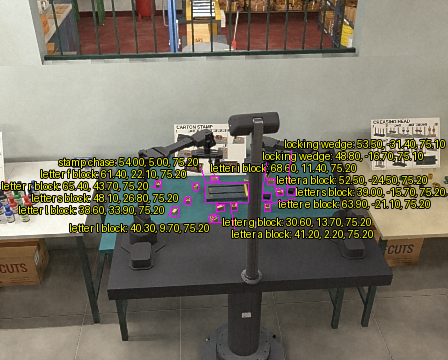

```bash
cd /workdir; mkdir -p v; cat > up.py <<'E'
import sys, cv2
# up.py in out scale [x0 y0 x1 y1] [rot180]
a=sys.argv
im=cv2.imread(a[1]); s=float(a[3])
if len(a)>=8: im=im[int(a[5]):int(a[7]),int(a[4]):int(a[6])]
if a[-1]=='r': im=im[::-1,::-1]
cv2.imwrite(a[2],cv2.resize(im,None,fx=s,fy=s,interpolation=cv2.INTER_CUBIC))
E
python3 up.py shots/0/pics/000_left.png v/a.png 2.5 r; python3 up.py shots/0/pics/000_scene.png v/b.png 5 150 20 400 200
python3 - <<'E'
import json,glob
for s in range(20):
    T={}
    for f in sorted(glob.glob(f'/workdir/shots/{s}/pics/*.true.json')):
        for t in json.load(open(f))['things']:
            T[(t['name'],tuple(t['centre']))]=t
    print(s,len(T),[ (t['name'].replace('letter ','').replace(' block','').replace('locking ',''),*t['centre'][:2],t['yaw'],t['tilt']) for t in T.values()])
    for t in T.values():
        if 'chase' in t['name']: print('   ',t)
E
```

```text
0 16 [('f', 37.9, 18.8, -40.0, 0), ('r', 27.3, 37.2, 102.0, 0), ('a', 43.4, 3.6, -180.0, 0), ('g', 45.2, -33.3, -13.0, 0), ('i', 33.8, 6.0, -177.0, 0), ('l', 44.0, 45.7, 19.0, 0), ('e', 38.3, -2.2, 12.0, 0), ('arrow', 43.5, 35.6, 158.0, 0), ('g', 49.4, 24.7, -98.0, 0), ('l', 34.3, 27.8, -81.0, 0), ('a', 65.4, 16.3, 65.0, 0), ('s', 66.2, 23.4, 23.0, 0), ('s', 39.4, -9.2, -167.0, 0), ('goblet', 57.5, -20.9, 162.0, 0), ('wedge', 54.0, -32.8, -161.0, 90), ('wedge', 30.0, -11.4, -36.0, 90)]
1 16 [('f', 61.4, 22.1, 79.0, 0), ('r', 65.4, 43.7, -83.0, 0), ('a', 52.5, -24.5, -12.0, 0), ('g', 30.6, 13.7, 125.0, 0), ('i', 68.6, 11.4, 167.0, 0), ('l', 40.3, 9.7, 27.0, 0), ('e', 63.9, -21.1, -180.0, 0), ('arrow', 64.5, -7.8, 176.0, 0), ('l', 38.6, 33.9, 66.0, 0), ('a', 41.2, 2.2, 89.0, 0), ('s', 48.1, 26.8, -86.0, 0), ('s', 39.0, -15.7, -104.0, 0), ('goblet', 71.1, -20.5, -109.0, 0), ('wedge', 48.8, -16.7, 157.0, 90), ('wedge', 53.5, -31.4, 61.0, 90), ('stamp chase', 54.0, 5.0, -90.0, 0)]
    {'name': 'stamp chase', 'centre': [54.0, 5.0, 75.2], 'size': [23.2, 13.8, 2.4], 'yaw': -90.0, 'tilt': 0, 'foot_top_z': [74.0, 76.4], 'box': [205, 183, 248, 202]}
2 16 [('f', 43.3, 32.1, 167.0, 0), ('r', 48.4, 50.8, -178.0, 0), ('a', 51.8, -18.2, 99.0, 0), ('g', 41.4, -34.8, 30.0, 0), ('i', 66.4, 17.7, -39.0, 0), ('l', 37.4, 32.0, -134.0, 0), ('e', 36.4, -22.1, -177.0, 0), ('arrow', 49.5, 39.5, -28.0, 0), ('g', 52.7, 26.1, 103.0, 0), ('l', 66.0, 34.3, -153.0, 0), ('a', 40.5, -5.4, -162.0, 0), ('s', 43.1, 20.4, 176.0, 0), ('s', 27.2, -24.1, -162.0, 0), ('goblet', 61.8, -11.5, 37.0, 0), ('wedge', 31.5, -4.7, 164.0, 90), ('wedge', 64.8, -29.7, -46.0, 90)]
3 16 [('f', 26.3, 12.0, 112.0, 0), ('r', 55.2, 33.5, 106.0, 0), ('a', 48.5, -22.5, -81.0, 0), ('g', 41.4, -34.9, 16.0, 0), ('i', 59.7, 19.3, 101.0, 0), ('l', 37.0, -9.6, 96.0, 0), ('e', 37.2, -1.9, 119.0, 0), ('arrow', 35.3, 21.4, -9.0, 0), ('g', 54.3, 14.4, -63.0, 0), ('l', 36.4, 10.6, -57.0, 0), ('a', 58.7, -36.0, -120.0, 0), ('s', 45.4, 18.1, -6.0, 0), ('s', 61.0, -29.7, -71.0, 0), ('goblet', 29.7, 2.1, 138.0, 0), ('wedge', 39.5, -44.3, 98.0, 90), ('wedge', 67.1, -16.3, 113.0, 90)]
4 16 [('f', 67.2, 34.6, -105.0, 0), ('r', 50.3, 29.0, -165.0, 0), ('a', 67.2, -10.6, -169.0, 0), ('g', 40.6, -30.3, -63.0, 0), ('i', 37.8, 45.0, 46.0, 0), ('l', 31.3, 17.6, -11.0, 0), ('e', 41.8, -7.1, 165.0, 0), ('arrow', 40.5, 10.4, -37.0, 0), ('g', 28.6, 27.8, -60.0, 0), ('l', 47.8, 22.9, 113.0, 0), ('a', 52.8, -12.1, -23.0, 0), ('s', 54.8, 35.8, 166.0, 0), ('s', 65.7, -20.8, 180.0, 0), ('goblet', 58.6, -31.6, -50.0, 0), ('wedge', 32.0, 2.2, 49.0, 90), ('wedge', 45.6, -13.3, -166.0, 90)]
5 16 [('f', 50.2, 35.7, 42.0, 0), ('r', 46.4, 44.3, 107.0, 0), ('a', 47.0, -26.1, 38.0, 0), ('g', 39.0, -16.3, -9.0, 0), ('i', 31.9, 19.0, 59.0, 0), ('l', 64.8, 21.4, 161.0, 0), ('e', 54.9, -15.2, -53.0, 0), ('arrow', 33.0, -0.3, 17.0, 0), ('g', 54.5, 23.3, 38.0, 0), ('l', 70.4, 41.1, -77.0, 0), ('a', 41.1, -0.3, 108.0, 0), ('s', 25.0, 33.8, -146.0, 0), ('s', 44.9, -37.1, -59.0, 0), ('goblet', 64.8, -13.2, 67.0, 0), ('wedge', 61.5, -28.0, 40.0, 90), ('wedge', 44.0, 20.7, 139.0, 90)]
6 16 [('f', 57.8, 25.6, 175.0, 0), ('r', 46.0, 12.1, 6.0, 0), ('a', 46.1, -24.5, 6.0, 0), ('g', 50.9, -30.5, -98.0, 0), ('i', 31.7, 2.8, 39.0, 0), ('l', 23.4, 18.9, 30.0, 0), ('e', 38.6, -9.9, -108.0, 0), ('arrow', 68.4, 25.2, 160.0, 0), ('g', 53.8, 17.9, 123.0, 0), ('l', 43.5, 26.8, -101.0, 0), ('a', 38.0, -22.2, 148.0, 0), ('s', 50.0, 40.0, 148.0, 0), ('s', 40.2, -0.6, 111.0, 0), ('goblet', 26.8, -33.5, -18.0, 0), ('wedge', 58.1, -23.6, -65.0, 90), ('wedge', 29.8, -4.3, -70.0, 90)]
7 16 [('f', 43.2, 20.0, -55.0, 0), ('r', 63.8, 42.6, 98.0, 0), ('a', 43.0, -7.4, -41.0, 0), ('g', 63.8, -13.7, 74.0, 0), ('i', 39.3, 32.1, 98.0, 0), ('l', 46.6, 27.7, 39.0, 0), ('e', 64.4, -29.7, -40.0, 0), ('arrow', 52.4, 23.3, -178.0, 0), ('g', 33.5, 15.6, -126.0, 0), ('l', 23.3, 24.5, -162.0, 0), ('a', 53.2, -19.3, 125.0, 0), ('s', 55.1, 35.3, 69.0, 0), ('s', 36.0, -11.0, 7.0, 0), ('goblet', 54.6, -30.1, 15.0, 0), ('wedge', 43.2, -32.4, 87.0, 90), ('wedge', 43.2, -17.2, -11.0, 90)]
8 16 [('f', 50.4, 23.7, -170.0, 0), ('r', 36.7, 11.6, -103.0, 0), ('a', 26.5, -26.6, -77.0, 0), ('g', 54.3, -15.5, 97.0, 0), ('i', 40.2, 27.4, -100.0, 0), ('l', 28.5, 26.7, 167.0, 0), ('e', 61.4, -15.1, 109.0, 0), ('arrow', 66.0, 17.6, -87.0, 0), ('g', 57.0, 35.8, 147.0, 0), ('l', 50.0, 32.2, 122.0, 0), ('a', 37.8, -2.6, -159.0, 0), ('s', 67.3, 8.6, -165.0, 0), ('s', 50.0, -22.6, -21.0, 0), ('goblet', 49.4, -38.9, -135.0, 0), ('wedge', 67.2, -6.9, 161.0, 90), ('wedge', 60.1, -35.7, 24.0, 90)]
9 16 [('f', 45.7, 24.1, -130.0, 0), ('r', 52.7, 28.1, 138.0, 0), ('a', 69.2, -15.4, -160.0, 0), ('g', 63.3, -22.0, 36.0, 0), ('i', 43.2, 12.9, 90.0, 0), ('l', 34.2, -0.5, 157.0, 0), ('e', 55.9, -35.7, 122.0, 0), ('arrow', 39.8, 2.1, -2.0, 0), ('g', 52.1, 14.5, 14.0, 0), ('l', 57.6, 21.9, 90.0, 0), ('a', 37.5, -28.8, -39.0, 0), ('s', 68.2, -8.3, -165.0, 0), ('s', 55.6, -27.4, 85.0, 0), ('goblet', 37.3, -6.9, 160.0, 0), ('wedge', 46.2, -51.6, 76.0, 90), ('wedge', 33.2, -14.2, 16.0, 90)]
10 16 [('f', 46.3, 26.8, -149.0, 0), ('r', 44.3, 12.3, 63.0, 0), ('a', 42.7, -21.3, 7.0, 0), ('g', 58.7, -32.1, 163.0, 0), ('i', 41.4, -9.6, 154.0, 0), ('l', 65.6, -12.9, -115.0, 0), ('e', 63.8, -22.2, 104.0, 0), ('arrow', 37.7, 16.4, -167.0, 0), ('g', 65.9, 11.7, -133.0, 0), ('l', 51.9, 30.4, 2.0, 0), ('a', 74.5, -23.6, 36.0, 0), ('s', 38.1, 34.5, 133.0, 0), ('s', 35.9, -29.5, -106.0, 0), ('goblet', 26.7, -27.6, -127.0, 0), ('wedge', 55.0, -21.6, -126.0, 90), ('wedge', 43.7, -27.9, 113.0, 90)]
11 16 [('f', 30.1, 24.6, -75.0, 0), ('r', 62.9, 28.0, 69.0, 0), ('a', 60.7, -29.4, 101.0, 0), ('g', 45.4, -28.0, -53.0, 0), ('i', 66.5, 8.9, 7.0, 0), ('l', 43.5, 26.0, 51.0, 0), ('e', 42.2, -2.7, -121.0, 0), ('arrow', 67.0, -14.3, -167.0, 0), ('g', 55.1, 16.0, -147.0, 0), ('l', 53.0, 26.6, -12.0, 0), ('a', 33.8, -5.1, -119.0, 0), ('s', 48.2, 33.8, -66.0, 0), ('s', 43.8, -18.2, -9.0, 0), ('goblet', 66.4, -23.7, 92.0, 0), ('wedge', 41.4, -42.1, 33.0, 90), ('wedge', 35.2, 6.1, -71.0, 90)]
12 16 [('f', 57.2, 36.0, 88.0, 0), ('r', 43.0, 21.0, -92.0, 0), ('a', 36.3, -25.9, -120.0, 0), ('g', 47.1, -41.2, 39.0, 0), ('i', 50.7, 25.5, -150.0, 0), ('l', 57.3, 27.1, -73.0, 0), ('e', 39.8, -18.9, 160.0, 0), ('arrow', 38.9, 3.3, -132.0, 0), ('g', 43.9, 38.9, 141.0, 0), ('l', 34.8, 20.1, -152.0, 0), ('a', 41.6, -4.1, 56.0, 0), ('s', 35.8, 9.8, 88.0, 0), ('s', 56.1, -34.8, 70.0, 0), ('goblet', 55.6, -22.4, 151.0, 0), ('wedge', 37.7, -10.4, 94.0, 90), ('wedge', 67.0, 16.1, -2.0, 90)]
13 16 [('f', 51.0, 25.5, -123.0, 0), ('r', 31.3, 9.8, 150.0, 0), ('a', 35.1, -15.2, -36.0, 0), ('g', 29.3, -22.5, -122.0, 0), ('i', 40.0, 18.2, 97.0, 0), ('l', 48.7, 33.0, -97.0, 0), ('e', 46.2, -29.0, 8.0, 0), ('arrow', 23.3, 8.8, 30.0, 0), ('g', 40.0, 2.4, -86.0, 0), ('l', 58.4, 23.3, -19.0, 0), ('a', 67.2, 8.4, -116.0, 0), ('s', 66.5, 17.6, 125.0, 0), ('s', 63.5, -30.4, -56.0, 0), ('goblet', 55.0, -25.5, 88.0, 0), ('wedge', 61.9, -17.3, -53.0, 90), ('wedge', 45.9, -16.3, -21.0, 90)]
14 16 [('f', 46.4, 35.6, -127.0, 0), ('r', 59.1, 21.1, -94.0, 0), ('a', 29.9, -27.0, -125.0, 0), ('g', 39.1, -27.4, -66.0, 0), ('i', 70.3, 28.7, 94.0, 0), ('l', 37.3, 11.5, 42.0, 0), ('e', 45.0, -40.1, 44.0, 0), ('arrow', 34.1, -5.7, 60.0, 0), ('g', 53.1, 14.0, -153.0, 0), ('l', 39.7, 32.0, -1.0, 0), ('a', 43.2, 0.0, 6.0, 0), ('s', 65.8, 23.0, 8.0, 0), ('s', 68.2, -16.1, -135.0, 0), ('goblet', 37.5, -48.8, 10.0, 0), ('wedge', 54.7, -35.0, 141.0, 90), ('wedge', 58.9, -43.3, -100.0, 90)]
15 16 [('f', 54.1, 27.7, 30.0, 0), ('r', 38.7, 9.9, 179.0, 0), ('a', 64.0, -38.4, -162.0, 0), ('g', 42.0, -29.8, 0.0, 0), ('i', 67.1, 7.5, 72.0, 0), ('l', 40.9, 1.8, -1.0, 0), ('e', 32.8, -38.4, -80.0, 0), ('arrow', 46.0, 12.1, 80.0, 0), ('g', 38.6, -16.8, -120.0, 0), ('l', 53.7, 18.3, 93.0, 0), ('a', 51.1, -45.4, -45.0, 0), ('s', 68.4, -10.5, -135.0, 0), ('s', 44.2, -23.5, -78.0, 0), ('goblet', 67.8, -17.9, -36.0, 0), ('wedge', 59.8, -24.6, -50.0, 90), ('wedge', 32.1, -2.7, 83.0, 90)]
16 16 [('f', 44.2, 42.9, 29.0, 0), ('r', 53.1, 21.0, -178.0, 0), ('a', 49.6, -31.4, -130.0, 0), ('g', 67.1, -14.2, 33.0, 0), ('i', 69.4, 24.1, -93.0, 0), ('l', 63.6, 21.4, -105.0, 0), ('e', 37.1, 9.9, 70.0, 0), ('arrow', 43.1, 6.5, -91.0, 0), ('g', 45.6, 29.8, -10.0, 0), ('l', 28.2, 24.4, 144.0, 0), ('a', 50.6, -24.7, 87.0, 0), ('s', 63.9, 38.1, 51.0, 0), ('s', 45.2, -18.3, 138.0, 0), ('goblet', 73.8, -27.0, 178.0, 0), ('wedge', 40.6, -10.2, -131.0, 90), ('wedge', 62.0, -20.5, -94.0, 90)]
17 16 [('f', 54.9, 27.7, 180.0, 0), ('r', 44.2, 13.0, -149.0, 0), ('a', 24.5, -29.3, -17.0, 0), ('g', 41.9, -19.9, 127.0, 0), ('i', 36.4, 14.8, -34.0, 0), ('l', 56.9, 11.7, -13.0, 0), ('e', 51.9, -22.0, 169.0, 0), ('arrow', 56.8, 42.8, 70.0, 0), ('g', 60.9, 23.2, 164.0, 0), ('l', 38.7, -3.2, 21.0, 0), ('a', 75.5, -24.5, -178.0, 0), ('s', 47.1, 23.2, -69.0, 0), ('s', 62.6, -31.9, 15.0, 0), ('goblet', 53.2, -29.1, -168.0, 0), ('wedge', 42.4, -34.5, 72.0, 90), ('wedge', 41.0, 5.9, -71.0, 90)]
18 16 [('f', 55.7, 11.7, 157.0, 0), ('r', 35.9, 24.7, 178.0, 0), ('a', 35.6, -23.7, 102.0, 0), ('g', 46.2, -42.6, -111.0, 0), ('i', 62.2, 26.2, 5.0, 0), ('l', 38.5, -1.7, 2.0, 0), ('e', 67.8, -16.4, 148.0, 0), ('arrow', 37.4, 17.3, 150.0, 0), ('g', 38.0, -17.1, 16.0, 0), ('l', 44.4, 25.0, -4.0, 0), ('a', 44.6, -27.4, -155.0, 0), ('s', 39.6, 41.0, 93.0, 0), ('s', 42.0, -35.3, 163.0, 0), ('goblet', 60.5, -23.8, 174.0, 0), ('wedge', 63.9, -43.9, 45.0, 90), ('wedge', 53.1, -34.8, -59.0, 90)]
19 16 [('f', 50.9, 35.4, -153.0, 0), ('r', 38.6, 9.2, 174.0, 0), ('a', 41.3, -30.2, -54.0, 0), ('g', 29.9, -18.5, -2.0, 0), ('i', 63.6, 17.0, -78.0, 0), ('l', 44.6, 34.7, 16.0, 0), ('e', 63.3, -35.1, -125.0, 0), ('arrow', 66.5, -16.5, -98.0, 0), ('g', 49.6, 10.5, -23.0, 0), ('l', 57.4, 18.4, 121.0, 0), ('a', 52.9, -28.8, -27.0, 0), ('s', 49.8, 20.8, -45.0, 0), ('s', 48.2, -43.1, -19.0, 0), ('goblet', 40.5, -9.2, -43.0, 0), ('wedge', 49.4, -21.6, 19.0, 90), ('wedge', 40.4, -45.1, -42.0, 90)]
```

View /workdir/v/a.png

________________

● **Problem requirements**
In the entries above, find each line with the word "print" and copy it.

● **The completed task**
    print(s,len(T),[ (t['name'].replace('letter ','').replace(' block','').replace('locking ',''),*t['centre'][:2],t['yaw'],t['tilt']) for t in T.values()])
        if 'chase' in t['name']: print('   ',t)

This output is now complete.